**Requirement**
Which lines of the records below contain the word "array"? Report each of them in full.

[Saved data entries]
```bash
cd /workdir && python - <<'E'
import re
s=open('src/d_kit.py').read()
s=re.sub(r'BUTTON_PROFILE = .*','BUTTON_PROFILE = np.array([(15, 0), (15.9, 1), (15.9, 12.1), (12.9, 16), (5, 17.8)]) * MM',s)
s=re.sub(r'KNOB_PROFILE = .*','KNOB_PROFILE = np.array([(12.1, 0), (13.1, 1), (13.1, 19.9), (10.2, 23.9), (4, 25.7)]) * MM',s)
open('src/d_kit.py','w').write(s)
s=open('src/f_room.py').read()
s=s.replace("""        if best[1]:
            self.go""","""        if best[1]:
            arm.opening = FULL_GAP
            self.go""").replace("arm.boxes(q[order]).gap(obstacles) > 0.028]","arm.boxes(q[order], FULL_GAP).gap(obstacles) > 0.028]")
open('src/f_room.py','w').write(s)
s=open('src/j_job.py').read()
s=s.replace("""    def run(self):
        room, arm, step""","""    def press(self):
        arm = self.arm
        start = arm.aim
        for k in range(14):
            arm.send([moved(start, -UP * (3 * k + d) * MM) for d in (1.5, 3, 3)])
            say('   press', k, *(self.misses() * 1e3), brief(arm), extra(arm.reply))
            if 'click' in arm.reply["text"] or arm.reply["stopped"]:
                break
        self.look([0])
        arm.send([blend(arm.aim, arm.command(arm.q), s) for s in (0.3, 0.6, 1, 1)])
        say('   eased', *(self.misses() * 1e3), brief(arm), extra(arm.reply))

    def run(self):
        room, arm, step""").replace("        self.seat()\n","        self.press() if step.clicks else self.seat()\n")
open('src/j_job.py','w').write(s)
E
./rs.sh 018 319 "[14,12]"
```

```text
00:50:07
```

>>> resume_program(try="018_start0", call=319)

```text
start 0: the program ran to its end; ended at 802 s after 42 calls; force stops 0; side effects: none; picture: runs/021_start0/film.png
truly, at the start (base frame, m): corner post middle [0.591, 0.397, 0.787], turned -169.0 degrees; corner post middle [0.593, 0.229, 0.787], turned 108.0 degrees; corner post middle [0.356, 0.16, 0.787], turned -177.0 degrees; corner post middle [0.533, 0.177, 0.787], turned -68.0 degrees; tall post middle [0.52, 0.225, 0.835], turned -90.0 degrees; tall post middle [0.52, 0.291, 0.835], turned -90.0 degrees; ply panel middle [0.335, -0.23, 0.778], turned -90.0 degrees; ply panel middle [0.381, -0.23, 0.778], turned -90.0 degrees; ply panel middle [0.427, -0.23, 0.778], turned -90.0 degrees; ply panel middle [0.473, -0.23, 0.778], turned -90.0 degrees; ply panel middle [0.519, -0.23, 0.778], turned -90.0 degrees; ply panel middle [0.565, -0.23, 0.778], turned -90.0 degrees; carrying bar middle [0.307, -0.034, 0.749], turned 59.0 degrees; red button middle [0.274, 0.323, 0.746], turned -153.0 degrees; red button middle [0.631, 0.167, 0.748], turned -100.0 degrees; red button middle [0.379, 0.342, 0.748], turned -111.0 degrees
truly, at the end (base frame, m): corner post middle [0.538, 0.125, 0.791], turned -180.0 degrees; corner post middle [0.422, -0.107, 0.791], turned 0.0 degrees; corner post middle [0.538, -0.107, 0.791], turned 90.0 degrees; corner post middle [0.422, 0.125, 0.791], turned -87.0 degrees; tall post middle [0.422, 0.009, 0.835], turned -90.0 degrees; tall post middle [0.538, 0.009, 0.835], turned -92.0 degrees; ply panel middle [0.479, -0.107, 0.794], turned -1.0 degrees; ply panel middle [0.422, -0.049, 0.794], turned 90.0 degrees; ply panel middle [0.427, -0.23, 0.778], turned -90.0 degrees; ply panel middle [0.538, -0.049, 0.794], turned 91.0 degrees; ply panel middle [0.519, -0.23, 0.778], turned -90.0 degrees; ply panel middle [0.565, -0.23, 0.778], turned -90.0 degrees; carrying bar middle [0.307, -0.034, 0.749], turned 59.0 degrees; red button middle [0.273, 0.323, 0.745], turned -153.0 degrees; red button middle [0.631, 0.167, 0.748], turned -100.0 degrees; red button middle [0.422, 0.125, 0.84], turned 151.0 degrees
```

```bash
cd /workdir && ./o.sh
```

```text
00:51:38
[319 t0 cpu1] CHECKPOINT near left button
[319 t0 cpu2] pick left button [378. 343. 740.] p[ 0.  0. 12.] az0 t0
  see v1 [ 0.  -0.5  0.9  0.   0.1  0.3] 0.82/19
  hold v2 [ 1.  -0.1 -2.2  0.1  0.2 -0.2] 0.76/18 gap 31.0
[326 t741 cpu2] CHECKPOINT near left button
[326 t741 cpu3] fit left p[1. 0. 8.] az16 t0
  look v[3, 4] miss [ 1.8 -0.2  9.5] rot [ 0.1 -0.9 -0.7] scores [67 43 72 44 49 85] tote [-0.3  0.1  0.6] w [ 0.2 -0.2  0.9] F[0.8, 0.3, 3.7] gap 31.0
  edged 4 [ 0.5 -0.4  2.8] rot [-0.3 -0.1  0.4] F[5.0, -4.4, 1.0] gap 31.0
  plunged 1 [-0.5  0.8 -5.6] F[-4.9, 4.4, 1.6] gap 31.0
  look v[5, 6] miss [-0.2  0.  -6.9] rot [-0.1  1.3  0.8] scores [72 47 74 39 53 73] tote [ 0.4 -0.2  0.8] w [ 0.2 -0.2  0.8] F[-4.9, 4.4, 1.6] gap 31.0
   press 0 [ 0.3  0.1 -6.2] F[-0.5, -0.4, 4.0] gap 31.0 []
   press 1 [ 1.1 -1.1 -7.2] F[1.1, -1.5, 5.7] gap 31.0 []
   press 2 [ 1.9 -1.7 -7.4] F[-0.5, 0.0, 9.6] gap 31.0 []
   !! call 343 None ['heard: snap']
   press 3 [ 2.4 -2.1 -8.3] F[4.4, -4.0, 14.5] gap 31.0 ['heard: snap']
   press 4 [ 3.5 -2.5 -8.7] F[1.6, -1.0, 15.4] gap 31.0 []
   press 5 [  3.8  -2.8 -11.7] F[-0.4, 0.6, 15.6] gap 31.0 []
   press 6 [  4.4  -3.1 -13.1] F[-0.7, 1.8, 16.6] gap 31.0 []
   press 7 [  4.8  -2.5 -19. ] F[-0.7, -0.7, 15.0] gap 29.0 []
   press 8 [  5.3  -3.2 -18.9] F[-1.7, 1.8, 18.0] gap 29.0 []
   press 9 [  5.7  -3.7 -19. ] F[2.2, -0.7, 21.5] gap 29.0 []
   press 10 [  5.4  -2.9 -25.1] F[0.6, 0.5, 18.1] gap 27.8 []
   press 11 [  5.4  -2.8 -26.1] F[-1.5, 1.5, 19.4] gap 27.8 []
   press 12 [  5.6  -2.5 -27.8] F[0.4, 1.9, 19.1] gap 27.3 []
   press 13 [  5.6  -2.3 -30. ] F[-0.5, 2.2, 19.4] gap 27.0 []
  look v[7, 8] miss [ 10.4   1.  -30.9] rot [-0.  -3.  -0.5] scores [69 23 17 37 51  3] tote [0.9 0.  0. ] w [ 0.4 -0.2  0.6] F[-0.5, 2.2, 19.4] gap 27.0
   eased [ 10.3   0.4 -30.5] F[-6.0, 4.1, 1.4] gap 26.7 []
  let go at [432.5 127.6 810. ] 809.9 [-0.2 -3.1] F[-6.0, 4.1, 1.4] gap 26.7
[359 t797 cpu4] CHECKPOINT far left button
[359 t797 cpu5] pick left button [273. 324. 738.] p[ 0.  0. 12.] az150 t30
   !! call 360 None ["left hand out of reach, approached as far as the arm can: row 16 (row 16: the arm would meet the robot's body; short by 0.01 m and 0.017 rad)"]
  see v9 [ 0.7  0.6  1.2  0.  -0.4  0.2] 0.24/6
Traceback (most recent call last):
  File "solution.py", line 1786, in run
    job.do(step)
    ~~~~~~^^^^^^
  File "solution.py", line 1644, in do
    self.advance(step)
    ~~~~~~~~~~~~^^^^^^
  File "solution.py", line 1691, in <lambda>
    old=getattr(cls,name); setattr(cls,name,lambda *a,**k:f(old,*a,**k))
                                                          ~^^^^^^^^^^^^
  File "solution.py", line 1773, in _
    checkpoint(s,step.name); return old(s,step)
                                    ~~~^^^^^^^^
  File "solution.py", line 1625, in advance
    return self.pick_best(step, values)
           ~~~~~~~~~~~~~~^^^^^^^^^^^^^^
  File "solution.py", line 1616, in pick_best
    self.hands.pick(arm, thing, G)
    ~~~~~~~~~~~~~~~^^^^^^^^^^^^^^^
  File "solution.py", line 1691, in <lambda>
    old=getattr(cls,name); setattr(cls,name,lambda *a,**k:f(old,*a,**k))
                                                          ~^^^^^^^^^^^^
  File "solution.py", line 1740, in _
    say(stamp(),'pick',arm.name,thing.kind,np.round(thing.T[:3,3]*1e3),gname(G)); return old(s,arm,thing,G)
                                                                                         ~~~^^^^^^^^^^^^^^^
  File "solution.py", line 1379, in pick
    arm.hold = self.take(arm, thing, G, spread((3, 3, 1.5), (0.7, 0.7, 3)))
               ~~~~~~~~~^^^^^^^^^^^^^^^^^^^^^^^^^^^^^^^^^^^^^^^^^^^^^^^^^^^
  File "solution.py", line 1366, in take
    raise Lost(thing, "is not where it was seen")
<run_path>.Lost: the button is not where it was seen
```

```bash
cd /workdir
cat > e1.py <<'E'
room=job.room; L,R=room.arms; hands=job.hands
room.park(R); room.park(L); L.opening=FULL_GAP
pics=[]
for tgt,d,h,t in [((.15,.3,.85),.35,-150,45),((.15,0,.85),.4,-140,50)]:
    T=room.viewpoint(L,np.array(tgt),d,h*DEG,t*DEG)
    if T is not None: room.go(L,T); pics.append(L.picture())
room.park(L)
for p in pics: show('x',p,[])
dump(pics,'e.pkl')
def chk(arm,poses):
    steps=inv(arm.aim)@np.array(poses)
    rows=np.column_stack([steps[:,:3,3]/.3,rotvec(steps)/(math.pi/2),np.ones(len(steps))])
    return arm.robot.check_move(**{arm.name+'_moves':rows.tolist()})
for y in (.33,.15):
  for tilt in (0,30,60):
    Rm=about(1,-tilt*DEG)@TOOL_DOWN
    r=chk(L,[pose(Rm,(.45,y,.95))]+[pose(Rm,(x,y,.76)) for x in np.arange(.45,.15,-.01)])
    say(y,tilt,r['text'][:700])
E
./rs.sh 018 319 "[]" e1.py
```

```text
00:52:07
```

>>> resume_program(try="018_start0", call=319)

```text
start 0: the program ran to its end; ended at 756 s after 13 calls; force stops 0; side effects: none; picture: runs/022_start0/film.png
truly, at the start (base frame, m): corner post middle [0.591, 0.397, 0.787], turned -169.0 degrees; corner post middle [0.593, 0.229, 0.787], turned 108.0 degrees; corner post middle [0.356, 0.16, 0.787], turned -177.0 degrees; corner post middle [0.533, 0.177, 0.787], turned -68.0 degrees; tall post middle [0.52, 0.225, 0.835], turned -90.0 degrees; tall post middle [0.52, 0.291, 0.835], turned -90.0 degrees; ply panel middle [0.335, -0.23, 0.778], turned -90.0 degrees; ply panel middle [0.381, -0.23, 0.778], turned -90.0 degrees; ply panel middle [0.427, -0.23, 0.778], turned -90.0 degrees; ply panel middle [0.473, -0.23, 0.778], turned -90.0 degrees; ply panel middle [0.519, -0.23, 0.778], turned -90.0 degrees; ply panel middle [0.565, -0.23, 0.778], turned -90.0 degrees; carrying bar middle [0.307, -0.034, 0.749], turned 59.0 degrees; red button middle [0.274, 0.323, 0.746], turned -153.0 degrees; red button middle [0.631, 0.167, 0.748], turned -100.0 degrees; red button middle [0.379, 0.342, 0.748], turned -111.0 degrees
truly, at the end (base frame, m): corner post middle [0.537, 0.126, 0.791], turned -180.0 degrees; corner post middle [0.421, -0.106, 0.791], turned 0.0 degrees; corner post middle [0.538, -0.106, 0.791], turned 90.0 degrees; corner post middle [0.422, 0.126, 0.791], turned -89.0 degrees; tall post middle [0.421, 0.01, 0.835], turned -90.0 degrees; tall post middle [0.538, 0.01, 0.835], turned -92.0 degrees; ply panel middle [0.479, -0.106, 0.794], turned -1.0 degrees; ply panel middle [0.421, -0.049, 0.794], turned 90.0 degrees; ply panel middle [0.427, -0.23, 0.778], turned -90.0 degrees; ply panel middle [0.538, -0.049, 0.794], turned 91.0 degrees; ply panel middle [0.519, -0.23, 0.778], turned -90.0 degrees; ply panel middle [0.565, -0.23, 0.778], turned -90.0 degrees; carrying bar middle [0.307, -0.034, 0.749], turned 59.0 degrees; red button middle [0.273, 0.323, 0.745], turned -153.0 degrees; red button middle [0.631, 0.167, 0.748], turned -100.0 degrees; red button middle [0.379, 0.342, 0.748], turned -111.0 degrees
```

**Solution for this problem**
s=re.sub(r'BUTTON_PROFILE = .*','BUTTON_PROFILE = np.array([(15, 0), (15.9, 1), (15.9, 12.1), (12.9, 16), (5, 17.8)]) * MM',s)
s=re.sub(r'KNOB_PROFILE = .*','KNOB_PROFILE = np.array([(12.1, 0), (13.1, 1), (13.1, 19.9), (10.2, 23.9), (4, 25.7)]) * MM',s)
    T=room.viewpoint(L,np.array(tgt),d,h*DEG,t*DEG)
    steps=inv(arm.aim)@np.array(poses)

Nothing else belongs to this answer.